Forsling almost gave in. But he was the one who’d called for the protest outside of the bakery. “Someone has to stand up to the lies about the ‘Holocaust’ and the threat of Zionism,” he’d told the other drunks at The Storm Trooper bar the night before. If he didn’t show up, he’d lose face.
“I got to go,” he’d said. “We’re having an important meeting. Promise me you won’t smoke in bed.” But his mother shifted her bulk and turned away from him without saying anything.
“I’ll see you later, Mother,” he’d said. “I’ll check in with you when I get home.”
There was still no reply, so he’d left without saying anything else. As usual, he felt guilty leaving her; then again it was no different than any other time he tried to do anything on his own. She even complained when he got the job checking out the tenement construction site, shining a flashlight around a couple times a night to make it look like there was regular security. He didn’t like going over there at night—there were a lot of spics and niggers in that neighborhood—but he didn’t have a lot of employment options, and he was trying to save up for his move to Idaho.
Looks like I’ll be moving sooner than expected, he thought as he began climbing the stairs to the top of the building.
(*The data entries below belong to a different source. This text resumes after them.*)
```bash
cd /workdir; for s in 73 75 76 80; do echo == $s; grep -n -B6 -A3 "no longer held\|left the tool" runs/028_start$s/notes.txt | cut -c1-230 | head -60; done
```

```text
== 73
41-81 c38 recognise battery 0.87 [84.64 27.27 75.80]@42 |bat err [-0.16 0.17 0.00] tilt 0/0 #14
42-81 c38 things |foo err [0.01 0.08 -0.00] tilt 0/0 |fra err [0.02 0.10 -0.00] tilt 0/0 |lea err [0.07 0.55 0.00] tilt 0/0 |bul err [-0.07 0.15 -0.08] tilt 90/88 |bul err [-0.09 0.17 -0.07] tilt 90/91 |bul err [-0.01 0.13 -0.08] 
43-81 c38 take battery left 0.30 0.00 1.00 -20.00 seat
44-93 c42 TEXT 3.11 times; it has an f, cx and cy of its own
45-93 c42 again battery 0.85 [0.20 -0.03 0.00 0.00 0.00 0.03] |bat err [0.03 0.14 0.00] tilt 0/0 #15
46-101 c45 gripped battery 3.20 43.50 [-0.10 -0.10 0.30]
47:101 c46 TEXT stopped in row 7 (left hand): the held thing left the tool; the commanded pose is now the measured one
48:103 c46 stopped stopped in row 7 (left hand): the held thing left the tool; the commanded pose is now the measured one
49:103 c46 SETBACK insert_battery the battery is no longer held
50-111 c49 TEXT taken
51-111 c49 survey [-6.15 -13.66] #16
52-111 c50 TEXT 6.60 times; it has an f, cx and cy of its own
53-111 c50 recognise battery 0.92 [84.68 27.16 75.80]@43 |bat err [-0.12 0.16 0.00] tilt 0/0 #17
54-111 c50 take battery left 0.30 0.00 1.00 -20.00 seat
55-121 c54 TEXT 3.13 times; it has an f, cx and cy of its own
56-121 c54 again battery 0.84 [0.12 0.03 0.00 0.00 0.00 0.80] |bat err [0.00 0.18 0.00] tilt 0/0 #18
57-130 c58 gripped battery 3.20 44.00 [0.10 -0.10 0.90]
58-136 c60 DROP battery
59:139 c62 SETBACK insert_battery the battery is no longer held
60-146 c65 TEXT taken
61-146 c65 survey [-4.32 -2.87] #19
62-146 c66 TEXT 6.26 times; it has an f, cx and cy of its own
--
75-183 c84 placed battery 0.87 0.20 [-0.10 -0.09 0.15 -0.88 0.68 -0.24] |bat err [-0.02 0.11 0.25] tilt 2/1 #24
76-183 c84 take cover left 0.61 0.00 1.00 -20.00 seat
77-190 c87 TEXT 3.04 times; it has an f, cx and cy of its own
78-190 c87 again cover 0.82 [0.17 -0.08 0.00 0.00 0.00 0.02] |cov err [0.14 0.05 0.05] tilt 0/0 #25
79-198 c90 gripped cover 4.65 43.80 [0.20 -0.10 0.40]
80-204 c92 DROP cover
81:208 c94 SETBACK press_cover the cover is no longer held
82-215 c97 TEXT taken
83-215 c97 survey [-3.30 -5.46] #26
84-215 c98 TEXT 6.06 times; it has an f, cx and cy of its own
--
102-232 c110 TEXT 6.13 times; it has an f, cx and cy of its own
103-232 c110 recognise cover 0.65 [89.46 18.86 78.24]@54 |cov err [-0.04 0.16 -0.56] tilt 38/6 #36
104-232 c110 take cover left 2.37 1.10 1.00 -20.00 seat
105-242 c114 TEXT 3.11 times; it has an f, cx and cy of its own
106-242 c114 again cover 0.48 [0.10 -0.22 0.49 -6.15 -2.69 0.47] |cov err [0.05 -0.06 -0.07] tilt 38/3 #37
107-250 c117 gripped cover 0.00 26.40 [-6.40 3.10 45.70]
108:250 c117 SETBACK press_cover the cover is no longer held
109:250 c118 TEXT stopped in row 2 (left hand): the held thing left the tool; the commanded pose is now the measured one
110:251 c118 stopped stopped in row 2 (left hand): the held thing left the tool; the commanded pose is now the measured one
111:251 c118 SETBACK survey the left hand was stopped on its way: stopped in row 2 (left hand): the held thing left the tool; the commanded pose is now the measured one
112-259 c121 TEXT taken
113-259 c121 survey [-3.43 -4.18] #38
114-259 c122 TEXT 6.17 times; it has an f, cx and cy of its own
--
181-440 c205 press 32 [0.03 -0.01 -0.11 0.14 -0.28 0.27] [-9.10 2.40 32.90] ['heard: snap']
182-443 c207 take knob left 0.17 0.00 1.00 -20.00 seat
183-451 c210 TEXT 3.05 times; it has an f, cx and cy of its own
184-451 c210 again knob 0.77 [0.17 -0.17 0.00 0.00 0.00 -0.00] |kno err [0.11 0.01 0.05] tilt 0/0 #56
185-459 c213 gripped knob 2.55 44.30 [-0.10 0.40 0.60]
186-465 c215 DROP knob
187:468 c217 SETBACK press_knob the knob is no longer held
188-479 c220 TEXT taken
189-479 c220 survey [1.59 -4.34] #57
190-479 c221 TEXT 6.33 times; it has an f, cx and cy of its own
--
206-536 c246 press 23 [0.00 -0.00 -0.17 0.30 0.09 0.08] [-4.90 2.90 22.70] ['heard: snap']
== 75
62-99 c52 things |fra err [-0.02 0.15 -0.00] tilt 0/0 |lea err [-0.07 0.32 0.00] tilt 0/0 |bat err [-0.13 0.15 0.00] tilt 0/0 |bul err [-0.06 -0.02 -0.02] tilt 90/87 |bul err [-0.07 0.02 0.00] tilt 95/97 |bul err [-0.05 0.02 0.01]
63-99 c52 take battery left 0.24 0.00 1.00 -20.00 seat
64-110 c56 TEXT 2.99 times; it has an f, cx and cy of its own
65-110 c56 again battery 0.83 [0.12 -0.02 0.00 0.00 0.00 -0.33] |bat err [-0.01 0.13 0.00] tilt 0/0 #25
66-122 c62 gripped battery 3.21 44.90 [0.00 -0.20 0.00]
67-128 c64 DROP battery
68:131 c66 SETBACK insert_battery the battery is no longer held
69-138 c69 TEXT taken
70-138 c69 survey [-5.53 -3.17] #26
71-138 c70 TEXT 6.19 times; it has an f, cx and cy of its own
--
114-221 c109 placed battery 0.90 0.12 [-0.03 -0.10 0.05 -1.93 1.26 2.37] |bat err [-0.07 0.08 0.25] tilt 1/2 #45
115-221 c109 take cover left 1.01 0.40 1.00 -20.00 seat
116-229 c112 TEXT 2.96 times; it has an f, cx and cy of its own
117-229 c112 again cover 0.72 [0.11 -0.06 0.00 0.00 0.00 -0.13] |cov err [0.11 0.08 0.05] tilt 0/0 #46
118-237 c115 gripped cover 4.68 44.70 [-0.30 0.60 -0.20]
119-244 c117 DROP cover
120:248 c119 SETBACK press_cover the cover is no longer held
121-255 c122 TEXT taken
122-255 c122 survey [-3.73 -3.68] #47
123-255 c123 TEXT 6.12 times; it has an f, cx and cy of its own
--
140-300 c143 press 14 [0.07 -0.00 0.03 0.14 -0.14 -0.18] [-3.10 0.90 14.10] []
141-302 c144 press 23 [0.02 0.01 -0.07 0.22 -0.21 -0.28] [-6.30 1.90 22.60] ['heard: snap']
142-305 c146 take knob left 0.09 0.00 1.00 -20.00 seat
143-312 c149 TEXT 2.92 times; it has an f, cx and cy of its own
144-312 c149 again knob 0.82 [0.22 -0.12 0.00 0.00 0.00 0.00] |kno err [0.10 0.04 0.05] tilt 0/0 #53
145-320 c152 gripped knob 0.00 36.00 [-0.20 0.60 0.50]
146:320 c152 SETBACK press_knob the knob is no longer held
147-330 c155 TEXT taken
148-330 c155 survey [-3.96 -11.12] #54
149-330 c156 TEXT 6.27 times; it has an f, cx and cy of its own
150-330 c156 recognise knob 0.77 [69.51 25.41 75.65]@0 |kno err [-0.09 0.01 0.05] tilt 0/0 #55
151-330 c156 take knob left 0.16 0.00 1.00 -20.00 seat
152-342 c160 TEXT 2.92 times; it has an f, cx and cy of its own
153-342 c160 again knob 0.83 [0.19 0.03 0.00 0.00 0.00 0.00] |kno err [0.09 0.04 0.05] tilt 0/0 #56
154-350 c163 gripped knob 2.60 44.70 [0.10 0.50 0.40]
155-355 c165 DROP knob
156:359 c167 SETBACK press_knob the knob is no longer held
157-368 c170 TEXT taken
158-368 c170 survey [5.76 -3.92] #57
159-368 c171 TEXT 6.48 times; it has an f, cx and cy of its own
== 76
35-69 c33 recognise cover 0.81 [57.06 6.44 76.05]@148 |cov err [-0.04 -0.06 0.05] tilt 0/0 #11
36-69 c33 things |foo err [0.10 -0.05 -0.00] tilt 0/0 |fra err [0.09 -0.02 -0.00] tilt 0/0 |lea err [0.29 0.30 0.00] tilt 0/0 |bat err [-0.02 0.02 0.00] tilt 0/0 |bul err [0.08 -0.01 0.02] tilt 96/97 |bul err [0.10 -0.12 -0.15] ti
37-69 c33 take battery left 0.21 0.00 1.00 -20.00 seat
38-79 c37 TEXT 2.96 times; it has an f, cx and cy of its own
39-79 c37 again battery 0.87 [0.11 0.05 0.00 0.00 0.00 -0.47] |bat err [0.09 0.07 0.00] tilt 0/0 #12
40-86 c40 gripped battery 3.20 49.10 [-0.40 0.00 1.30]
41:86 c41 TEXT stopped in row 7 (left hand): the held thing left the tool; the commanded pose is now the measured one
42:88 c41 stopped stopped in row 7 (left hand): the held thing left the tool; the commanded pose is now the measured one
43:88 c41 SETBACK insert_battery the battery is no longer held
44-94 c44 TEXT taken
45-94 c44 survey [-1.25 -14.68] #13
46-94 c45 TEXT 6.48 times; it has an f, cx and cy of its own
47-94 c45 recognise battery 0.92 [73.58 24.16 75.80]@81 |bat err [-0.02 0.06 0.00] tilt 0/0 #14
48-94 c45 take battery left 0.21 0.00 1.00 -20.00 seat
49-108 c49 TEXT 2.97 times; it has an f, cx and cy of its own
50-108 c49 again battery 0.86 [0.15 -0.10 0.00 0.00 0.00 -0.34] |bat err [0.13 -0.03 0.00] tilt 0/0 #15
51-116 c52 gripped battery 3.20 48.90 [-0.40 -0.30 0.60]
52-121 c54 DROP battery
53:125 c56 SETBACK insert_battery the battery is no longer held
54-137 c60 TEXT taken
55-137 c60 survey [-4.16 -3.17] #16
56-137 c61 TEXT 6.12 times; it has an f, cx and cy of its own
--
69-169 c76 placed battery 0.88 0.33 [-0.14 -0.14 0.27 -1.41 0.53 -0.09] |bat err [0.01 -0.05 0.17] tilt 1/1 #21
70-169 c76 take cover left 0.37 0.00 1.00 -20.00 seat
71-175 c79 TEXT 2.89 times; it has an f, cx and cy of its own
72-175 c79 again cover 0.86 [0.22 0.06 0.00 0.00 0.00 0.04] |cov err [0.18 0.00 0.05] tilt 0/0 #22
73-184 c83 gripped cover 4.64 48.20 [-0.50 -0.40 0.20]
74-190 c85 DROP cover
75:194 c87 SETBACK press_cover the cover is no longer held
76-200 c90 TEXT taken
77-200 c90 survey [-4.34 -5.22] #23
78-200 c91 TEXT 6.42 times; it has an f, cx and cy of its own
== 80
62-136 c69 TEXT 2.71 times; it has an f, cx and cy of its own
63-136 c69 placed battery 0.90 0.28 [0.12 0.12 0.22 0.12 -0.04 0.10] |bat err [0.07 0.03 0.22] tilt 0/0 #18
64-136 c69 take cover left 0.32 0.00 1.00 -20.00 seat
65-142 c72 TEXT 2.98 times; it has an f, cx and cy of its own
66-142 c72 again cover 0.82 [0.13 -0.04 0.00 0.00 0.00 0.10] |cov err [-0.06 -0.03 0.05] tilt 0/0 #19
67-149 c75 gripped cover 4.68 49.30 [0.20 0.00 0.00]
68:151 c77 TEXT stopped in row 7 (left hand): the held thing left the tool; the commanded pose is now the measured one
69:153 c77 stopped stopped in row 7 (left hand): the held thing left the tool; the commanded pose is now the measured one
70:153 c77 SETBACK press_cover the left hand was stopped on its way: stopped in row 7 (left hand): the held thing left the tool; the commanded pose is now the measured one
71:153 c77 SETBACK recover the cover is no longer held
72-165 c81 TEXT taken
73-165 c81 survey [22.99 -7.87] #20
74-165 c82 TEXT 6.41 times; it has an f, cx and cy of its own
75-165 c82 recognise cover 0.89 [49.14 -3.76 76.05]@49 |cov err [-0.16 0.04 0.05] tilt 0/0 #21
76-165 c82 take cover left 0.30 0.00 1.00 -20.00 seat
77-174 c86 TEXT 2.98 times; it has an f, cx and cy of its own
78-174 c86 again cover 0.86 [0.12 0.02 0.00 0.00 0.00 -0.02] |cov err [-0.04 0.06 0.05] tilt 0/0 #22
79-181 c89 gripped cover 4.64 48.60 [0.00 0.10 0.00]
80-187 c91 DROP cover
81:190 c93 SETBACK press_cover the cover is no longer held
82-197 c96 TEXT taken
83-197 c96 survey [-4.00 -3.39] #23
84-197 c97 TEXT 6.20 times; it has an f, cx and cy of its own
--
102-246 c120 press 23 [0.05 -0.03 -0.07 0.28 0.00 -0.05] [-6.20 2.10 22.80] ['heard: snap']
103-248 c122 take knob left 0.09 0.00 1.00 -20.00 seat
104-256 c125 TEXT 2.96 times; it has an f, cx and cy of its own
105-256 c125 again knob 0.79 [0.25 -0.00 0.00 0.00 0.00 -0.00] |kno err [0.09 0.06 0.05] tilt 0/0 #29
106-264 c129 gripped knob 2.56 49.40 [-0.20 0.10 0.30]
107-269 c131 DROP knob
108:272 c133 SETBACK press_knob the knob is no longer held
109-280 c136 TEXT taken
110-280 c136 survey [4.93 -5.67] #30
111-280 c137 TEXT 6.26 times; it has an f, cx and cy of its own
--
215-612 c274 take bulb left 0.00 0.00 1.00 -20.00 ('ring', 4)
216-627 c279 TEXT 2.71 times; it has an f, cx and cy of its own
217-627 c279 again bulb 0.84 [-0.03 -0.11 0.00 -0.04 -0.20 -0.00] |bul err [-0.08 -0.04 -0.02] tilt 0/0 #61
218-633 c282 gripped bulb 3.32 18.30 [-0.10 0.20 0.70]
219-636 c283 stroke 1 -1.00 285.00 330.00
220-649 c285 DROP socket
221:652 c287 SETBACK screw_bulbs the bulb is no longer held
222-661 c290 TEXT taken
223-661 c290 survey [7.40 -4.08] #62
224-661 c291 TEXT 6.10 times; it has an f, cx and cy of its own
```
He’d saved a few hundred dollars and there’d been roughly another hundred in the till at The Storm Trooper. Enough to get out there, he figured, and once there, he’d drop some hints that he’d been responsible for the car bombing they might have heard about in New York. He imagined the admiring acceptance he’d receive once among the white supremacist militias; he’d assume a fake name and identity and blend in.
Thinking about his new life was followed by a pang of guilt. His mother was lying in a morgue, her skin charred, her lips curled in some ghastly grimace of pain. He imagined the dark figures who’d crept into their home and up the stairs in the dark, dousing her with gasoline as she slept and then lighting the match. She would have woken from her drunken stupor as the flames engulfed her and pain began. And there was no one to protect her. No one to save her.
She’d died alone as predicted.
The thought made him angry, and he climbed the stairs faster. He was going to get his revenge and then he’d be on his way to the Promised Land. He’d explained it all to the teenagers and the old woman as they drove north on Third Avenue. “Blame your old man for what’s going to happen,” he said. “He’s trying to frame me for setting off that car bomb . . . him and that nigger cop of his. That’s the way you Jews operate. Figure out who needs to be removed so that you can get away with your lies, then get the mud people to do your dirty work.”
“My dad wouldn’t frame anybody. You didn’t plant the bomb?” the skinnier of the teens asked.
Forsling scoffed. “No. I had nothing to do with it, though I could not care less that there’s one less Jew in the world. I was there to stand up to the lies about the Holocaust. But I didn’t kill anybody. I was sitting in a cop car when the bomb went off. But they hauled my ass to jail, and then burned my mom out, so now you got to pay.”
He looked over at the old woman expecting to see fear in her eyes. Instead, she smiled at him then leaned over and patted his knee. “If God wills us to die tonight, so be it,” she said, though there was a strange quality to her voice as if she didn’t use it much.
When they reached the entrance to the fence around the tenement, Forsling handed a key to the teen in the passenger seat to unlock the padlock and remove the chain so they could drive in. “If you try to run away I’ll shoot the old woman and your brother.”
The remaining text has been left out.